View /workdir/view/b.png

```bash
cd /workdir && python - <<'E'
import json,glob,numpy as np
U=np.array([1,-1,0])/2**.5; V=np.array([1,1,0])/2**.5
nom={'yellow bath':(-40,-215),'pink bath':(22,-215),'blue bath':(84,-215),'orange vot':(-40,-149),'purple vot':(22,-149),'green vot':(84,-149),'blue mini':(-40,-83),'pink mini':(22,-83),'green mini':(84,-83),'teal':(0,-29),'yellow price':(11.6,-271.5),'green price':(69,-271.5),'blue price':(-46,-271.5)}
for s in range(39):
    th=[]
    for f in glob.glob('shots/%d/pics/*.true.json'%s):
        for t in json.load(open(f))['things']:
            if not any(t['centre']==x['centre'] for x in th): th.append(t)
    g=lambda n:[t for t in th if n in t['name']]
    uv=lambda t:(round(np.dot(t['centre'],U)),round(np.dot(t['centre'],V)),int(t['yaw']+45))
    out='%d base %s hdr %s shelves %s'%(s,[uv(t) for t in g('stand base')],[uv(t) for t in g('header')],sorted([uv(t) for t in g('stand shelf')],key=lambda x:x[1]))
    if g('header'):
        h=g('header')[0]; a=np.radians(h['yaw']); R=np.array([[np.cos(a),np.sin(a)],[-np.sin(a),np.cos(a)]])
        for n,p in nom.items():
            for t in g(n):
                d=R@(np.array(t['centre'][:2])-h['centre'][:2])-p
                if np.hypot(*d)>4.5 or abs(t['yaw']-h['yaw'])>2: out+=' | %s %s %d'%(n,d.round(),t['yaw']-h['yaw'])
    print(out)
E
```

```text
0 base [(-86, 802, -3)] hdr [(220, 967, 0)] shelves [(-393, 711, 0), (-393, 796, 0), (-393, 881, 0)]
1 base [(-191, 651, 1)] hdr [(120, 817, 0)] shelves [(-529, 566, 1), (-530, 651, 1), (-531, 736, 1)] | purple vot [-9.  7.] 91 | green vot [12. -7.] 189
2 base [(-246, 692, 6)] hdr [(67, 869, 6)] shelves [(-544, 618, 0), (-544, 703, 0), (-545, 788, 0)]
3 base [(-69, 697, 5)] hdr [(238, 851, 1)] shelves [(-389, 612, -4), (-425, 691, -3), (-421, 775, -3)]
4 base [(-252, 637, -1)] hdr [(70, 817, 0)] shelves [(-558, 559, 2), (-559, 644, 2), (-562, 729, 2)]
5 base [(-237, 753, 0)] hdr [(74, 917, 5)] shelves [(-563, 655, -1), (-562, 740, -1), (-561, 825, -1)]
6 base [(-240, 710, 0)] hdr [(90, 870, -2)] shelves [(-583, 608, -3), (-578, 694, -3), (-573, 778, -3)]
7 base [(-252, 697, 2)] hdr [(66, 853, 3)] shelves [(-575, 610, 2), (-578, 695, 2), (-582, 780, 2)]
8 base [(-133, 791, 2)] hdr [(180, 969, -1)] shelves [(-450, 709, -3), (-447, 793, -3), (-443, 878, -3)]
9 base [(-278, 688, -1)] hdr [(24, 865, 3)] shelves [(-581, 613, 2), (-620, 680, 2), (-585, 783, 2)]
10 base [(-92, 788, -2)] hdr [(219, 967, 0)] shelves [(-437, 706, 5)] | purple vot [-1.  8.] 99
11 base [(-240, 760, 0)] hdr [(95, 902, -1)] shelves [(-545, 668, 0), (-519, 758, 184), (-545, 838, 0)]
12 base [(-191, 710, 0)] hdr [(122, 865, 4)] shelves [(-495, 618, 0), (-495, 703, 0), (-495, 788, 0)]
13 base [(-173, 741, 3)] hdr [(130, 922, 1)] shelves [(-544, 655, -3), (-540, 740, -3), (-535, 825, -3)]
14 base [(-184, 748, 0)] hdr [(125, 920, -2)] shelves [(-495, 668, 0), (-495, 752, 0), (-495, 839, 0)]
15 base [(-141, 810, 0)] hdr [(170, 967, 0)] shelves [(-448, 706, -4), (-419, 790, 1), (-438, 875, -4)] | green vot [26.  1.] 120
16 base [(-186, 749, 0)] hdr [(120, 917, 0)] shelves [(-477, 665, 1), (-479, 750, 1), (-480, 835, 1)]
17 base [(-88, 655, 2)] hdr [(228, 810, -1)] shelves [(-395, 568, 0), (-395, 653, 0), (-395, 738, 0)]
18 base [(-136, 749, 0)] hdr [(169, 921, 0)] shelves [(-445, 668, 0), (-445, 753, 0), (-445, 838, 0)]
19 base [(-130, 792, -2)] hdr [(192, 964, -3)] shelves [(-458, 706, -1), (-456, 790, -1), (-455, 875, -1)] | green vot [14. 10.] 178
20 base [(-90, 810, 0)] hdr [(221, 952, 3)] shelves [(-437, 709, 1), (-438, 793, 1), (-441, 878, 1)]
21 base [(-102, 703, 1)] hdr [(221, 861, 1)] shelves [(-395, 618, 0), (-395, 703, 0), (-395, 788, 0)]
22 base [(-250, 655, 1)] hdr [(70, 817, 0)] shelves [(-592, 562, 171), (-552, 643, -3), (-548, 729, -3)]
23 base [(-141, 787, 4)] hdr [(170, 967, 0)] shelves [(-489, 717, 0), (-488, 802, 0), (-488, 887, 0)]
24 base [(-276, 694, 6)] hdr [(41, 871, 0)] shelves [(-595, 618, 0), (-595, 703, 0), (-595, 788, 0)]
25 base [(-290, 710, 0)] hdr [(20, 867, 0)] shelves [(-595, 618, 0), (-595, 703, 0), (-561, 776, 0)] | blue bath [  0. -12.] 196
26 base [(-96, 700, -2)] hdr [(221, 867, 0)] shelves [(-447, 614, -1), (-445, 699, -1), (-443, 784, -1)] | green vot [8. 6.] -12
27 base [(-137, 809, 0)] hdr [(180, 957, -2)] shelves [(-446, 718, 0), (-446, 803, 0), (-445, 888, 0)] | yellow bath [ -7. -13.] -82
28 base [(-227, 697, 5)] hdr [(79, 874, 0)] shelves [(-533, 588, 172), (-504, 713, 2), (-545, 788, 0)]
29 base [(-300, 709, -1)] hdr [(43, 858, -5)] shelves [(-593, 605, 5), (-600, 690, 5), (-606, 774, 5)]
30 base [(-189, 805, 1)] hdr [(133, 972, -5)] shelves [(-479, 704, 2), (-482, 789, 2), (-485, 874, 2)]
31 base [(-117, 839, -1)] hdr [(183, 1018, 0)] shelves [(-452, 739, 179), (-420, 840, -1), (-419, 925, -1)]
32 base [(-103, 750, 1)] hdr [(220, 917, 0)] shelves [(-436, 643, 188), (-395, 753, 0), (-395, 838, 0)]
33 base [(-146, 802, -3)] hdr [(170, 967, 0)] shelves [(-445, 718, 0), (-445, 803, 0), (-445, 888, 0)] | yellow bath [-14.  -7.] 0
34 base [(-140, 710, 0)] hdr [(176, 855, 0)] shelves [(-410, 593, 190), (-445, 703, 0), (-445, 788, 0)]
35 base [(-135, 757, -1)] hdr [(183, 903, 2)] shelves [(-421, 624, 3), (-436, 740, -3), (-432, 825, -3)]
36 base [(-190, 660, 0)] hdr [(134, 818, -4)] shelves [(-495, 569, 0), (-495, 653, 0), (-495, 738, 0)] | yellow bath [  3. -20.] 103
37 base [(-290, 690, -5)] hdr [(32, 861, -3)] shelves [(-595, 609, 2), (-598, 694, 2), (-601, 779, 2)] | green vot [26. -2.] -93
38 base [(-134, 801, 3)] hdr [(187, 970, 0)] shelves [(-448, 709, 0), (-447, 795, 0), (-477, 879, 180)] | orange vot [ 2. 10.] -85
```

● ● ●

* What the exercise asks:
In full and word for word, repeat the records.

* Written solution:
View /workdir/view/b.png

```bash
cd /workdir && python - <<'E'
import json,glob,numpy as np
U=np.array([1,-1,0])/2**.5; V=np.array([1,1,0])/2**.5
nom={'yellow bath':(-40,-215),'pink bath':(22,-215),'blue bath':(84,-215),'orange vot':(-40,-149),'purple vot':(22,-149),'green vot':(84,-149),'blue mini':(-40,-83),'pink mini':(22,-83),'green mini':(84,-83),'teal':(0,-29),'yellow price':(11.6,-271.5),'green price':(69,-271.5),'blue price':(-46,-271.5)}
for s in range(39):
    th=[]
    for f in glob.glob('shots/%d/pics/*.true.json'%s):
        for t in json.load(open(f))['things']:
            if not any(t['centre']==x['centre'] for x in th): th.append(t)
    g=lambda n:[t for t in th if n in t['name']]
    uv=lambda t:(round(np.dot(t['centre'],U)),round(np.dot(t['centre'],V)),int(t['yaw']+45))
    out='%d base %s hdr %s shelves %s'%(s,[uv(t) for t in g('stand base')],[uv(t) for t in g('header')],sorted([uv(t) for t in g('stand shelf')],key=lambda x:x[1]))
    if g('header'):
        h=g('header')[0]; a=np.radians(h['yaw']); R=np.array([[np.cos(a),np.sin(a)],[-np.sin(a),np.cos(a)]])
        for n,p in nom.items():
            for t in g(n):
                d=R@(np.array(t['centre'][:2])-h['centre'][:2])-p
                if np.hypot(*d)>4.5 or abs(t['yaw']-h['yaw'])>2: out+=' | %s %s %d'%(n,d.round(),t['yaw']-h['yaw'])
    print(out)
E
```

```text
0 base [(-86, 802, -3)] hdr [(220, 967, 0)] shelves [(-393, 711, 0), (-393, 796, 0), (-393, 881, 0)]
1 base [(-191, 651, 1)] hdr [(120, 817, 0)] shelves [(-529, 566, 1), (-530, 651, 1), (-531, 736, 1)] | purple vot [-9.  7.] 91 | green vot [12. -7.] 189
2 base [(-246, 692, 6)] hdr [(67, 869, 6)] shelves [(-544, 618, 0), (-544, 703, 0), (-545, 788, 0)]
3 base [(-69, 697, 5)] hdr [(238, 851, 1)] shelves [(-389, 612, -4), (-425, 691, -3), (-421, 775, -3)]
4 base [(-252, 637, -1)] hdr [(70, 817, 0)] shelves [(-558, 559, 2), (-559, 644, 2), (-562, 729, 2)]
5 base [(-237, 753, 0)] hdr [(74, 917, 5)] shelves [(-563, 655, -1), (-562, 740, -1), (-561, 825, -1)]
6 base [(-240, 710, 0)] hdr [(90, 870, -2)] shelves [(-583, 608, -3), (-578, 694, -3), (-573, 778, -3)]
7 base [(-252, 697, 2)] hdr [(66, 853, 3)] shelves [(-575, 610, 2), (-578, 695, 2), (-582, 780, 2)]
8 base [(-133, 791, 2)] hdr [(180, 969, -1)] shelves [(-450, 709, -3), (-447, 793, -3), (-443, 878, -3)]
9 base [(-278, 688, -1)] hdr [(24, 865, 3)] shelves [(-581, 613, 2), (-620, 680, 2), (-585, 783, 2)]
10 base [(-92, 788, -2)] hdr [(219, 967, 0)] shelves [(-437, 706, 5)] | purple vot [-1.  8.] 99
11 base [(-240, 760, 0)] hdr [(95, 902, -1)] shelves [(-545, 668, 0), (-519, 758, 184), (-545, 838, 0)]
12 base [(-191, 710, 0)] hdr [(122, 865, 4)] shelves [(-495, 618, 0), (-495, 703, 0), (-495, 788, 0)]
13 base [(-173, 741, 3)] hdr [(130, 922, 1)] shelves [(-544, 655, -3), (-540, 740, -3), (-535, 825, -3)]
14 base [(-184, 748, 0)] hdr [(125, 920, -2)] shelves [(-495, 668, 0), (-495, 752, 0), (-495, 839, 0)]
15 base [(-141, 810, 0)] hdr [(170, 967, 0)] shelves [(-448, 706, -4), (-419, 790, 1), (-438, 875, -4)] | green vot [26.  1.] 120
16 base [(-186, 749, 0)] hdr [(120, 917, 0)] shelves [(-477, 665, 1), (-479, 750, 1), (-480, 835, 1)]
17 base [(-88, 655, 2)] hdr [(228, 810, -1)] shelves [(-395, 568, 0), (-395, 653, 0), (-395, 738, 0)]
18 base [(-136, 749, 0)] hdr [(169, 921, 0)] shelves [(-445, 668, 0), (-445, 753, 0), (-445, 838, 0)]
19 base [(-130, 792, -2)] hdr [(192, 964, -3)] shelves [(-458, 706, -1), (-456, 790, -1), (-455, 875, -1)] | green vot [14. 10.] 178
20 base [(-90, 810, 0)] hdr [(221, 952, 3)] shelves [(-437, 709, 1), (-438, 793, 1), (-441, 878, 1)]
21 base [(-102, 703, 1)] hdr [(221, 861, 1)] shelves [(-395, 618, 0), (-395, 703, 0), (-395, 788, 0)]
22 base [(-250, 655, 1)] hdr [(70, 817, 0)] shelves [(-592, 562, 171), (-552, 643, -3), (-548, 729, -3)]
23 base [(-141, 787, 4)] hdr [(170, 967, 0)] shelves [(-489, 717, 0), (-488, 802, 0), (-488, 887, 0)]
24 base [(-276, 694, 6)] hdr [(41, 871, 0)] shelves [(-595, 618, 0), (-595, 703, 0), (-595, 788, 0)]
25 base [(-290, 710, 0)] hdr [(20, 867, 0)] shelves [(-595, 618, 0), (-595, 703, 0), (-561, 776, 0)] | blue bath [  0. -12.] 196
26 base [(-96, 700, -2)] hdr [(221, 867, 0)] shelves [(-447, 614, -1), (-445, 699, -1), (-443, 784, -1)] | green vot [8. 6.] -12
27 base [(-137, 809, 0)] hdr [(180, 957, -2)] shelves [(-446, 718, 0), (-446, 803, 0), (-445, 888, 0)] | yellow bath [ -7. -13.] -82
28 base [(-227, 697, 5)] hdr [(79, 874, 0)] shelves [(-533, 588, 172), (-504, 713, 2), (-545, 788, 0)]
29 base [(-300, 709, -1)] hdr [(43, 858, -5)] shelves [(-593, 605, 5), (-600, 690, 5), (-606, 774, 5)]
30 base [(-189, 805, 1)] hdr [(133, 972, -5)] shelves [(-479, 704, 2), (-482, 789, 2), (-485, 874, 2)]
31 base [(-117, 839, -1)] hdr [(183, 1018, 0)] shelves [(-452, 739, 179), (-420, 840, -1), (-419, 925, -1)]
32 base [(-103, 750, 1)] hdr [(220, 917, 0)] shelves [(-436, 643, 188), (-395, 753, 0), (-395, 838, 0)]
33 base [(-146, 802, -3)] hdr [(170, 967, 0)] shelves [(-445, 718, 0), (-445, 803, 0), (-445, 888, 0)] | yellow bath [-14.  -7.] 0
34 base [(-140, 710, 0)] hdr [(176, 855, 0)] shelves [(-410, 593, 190), (-445, 703, 0), (-445, 788, 0)]
35 base [(-135, 757, -1)] hdr [(183, 903, 2)] shelves [(-421, 624, 3), (-436, 740, -3), (-432, 825, -3)]
36 base [(-190, 660, 0)] hdr [(134, 818, -4)] shelves [(-495, 569, 0), (-495, 653, 0), (-495, 738, 0)] | yellow bath [  3. -20.] 103
37 base [(-290, 690, -5)] hdr [(32, 861, -3)] shelves [(-595, 609, 2), (-598, 694, 2), (-601, 779, 2)] | green vot [26. -2.] -93
38 base [(-134, 801, 3)] hdr [(187, 970, 0)] shelves [(-448, 709, 0), (-447, 795, 0), (-477, 879, 180)] | orange vot [ 2. 10.] -85
```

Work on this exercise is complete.